Il lavoro consiste nella presentazione generale di ogni attività in grande gruppo durante il momento del cerchio, per poi passare allo svolgimento individuale in piccolo gruppo ai tavoli. Come materiali vengono adottati foto e rappresentazioni di opere d’arte con l’uso del pc, il libro “Lo zoo di Pinocchio” di Filippo Sassoli, matite e carta semplice, carboncino e graffite, gomma pane, carta cotone liscia e ruvida Fabriano e registrazioni grafiche delle conversazioni.

Gli obiettivi dell’attività, per campo di esperienza, possono essere ricondotti ai seguenti:
Il sé e l’altro:
a) Saper interpretare e documentare il proprio lavoro;
b) Saper esprimere le emozioni attraverso il proprio elaborato;
c) Saper riconoscere le emozioni dei personaggi animali attraverso gli elaborati dell’autore/disegnatore.

Linguaggi, creatività, espressione:
a) Saper distinguere visivamente la luce e le ombre nei dipinti/disegni di pittori e dell’autore di riferimento;
b) Saper utilizzare la tecnica del chiaroscuro attraverso la scala di grigi;
c) Saper disegnare gli occhi, ponendo attenzione alla resa dell’espressione dello sguardo proposto;
d) Sviluppare il senso estetico nella lettura di un immagine o opera d’arte.

I discorsi e le parole:
a) Saper comprendere la narrazione e le espressioni usate nel testo di Collodi, legate alla presentazione degli animali presenti;
b) Saper esprimere verbalmente le proprie emozioni;
c) Saper esprimere le proprie opinioni nella lettura dell’immagine;
d) Cercare di motivare verbalmente le proprie scelte.

Le fasi del lavoro:
1. Vengono presentate ai bambini foto ed opere d’arte di artisti (pittori, disegnatori e fotografi), alcuni già conosciuti, per lo studio di luce ed ombre attraverso la tecnica del chiaroscuro e in seguito l’attività individuale: su foglio A4 si svolge la scala di grigi, dalla luce all’ombra, osservando i due modi di operare con la matita: pressione e vicinanza/ lontananza delle linee.
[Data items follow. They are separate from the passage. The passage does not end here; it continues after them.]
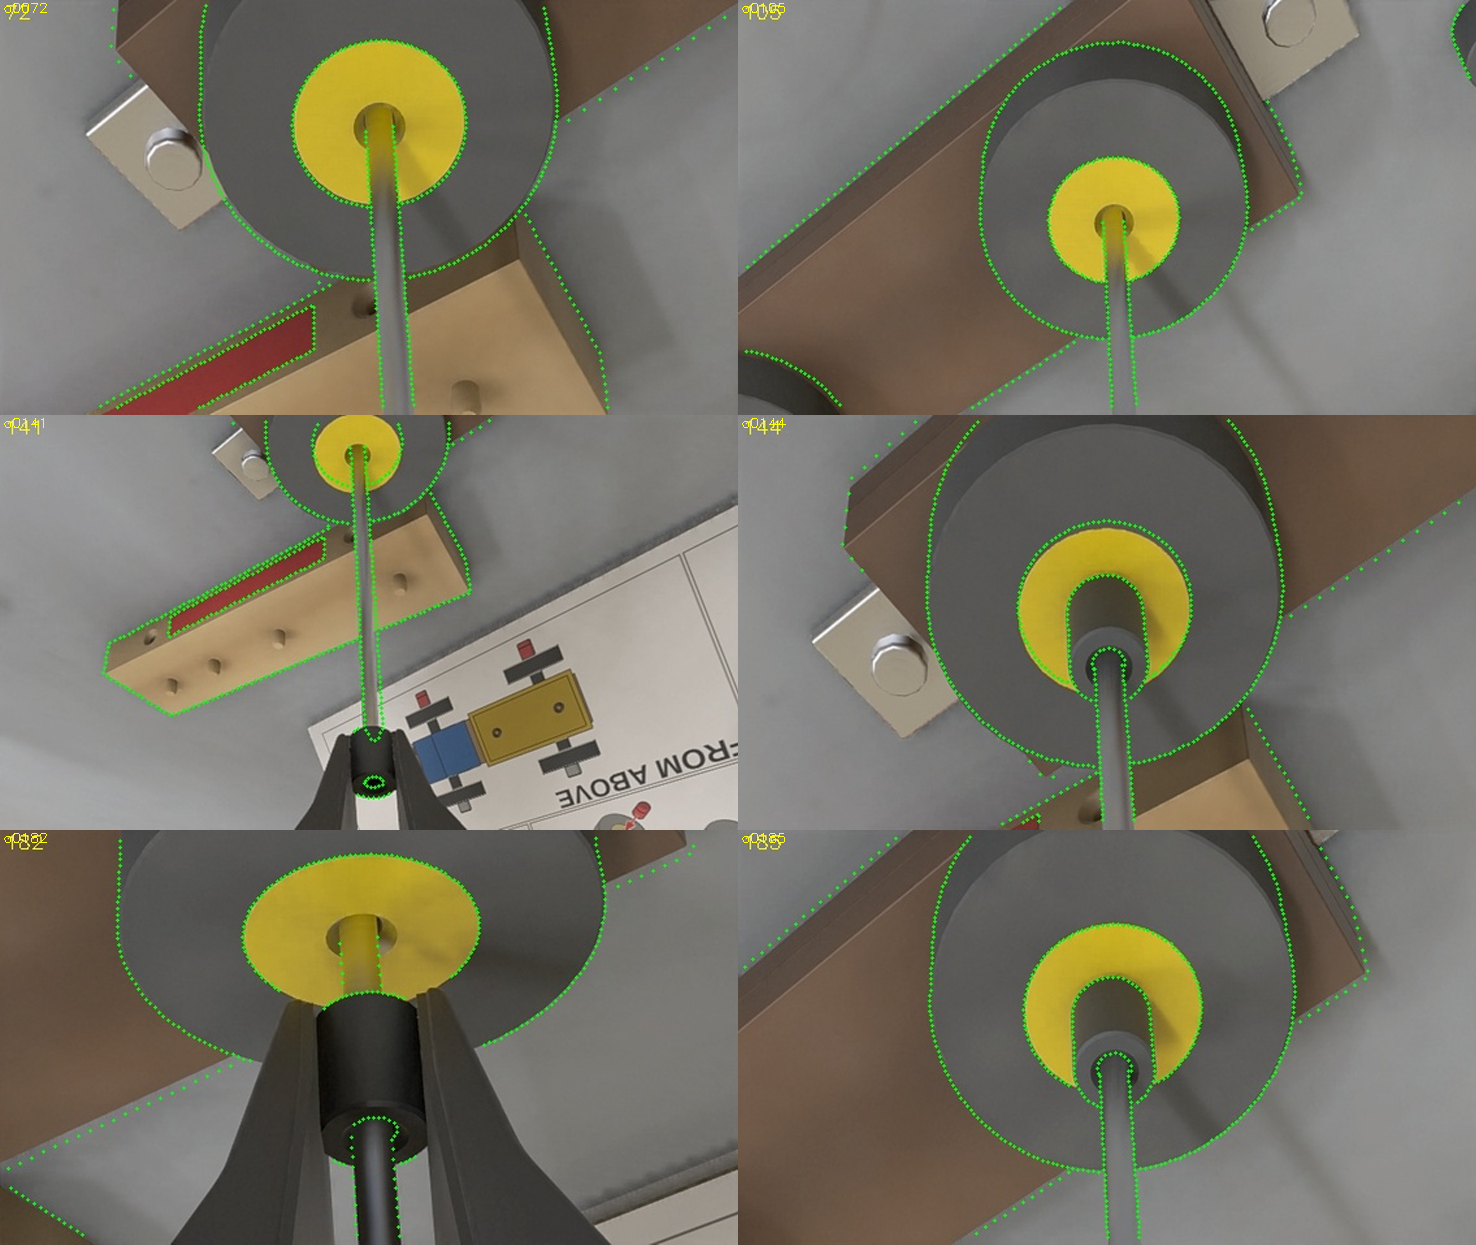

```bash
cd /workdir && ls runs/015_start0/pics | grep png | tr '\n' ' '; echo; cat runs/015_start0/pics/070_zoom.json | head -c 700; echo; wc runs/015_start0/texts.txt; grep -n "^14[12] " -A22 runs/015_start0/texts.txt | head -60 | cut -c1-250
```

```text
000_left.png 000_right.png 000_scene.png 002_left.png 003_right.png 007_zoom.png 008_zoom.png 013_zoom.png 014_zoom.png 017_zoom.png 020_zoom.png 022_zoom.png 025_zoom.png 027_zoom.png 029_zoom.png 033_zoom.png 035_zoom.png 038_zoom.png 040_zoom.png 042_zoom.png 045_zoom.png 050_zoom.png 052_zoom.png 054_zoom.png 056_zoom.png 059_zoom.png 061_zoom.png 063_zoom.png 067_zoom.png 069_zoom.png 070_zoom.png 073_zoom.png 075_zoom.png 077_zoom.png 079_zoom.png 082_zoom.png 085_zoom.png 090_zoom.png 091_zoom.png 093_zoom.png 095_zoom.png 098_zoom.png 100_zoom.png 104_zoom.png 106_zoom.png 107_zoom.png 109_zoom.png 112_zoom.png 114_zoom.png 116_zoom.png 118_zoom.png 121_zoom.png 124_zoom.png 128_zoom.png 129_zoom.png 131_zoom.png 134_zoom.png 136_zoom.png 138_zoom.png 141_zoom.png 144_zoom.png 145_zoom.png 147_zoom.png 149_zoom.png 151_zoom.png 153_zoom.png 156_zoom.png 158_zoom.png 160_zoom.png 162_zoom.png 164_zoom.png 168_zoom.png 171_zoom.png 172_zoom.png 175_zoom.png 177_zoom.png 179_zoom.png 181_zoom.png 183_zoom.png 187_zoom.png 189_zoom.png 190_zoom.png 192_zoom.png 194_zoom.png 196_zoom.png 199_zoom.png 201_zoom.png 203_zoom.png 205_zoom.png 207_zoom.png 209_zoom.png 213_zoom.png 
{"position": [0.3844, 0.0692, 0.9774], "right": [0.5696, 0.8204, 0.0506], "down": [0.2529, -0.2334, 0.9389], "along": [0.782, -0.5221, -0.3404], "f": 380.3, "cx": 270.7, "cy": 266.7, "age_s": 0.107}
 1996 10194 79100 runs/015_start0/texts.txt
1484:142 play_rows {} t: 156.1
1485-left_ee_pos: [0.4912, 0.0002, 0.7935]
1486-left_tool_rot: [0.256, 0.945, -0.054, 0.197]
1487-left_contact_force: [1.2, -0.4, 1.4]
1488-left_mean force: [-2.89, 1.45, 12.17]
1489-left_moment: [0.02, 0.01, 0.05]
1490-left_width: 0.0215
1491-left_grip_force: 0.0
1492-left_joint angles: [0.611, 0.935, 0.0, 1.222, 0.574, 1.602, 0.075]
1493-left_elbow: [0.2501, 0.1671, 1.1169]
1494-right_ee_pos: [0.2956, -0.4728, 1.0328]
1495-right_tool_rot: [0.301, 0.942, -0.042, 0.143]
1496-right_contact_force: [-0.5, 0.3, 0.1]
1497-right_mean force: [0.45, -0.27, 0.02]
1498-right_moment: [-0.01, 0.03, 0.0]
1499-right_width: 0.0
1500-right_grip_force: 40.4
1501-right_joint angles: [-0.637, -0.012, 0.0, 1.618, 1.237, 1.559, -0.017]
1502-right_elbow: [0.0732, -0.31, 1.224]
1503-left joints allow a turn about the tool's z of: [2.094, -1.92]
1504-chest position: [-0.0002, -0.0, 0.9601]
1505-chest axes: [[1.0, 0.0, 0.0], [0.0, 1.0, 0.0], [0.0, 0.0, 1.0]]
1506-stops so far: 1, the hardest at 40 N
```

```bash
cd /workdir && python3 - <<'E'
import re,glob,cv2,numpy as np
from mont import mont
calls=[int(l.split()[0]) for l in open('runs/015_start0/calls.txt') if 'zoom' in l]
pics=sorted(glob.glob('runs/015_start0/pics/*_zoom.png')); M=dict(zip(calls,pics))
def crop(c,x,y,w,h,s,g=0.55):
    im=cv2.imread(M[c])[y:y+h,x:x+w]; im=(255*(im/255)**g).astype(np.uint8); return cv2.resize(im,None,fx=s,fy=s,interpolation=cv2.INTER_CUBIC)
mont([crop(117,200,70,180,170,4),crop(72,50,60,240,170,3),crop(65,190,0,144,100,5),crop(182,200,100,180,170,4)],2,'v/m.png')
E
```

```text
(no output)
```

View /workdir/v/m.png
Svolgimento attività in piccoli gruppi ai tavoli.

2. Vengono presentati disegni “piatti” con le sole linee di contorno e disegni con volumi (zone luce ed ombre) per presentare la tridimensionalità. Vengono presentati i materiali nuovi per l’attività individuale: carboncini, graffite e gomma pane. Con tali materiali viene proposta l’attività individuale di disegno libero, in piccoli gruppi ai tavoli.

3. Viene presentato  il libro “Lo zoo di Pinocchio” ed il suo autore. Vengono lette le parti relative agli animali rappresentati dall’autore nel libro di Pinocchio. Vengono mostrate i disegni dell’autore con tecnica di chiaroscuro ed ascoltate e registrate le impressioni, opinioni, stati d’animo dei bambini in relazione a questi passaggi.

4. Viene proposto ai bambini di scegliere un animale rappresentato dall’autore, cercando di motivare la propria scelta. Svolgimento della “copia” dell’immagine scelta individualmente su carta cotone e carboncino, graffite.
Focus sullo sguardo ed espressione dell’animale scelto: le linee degli occhi e la luce sulla pupilla.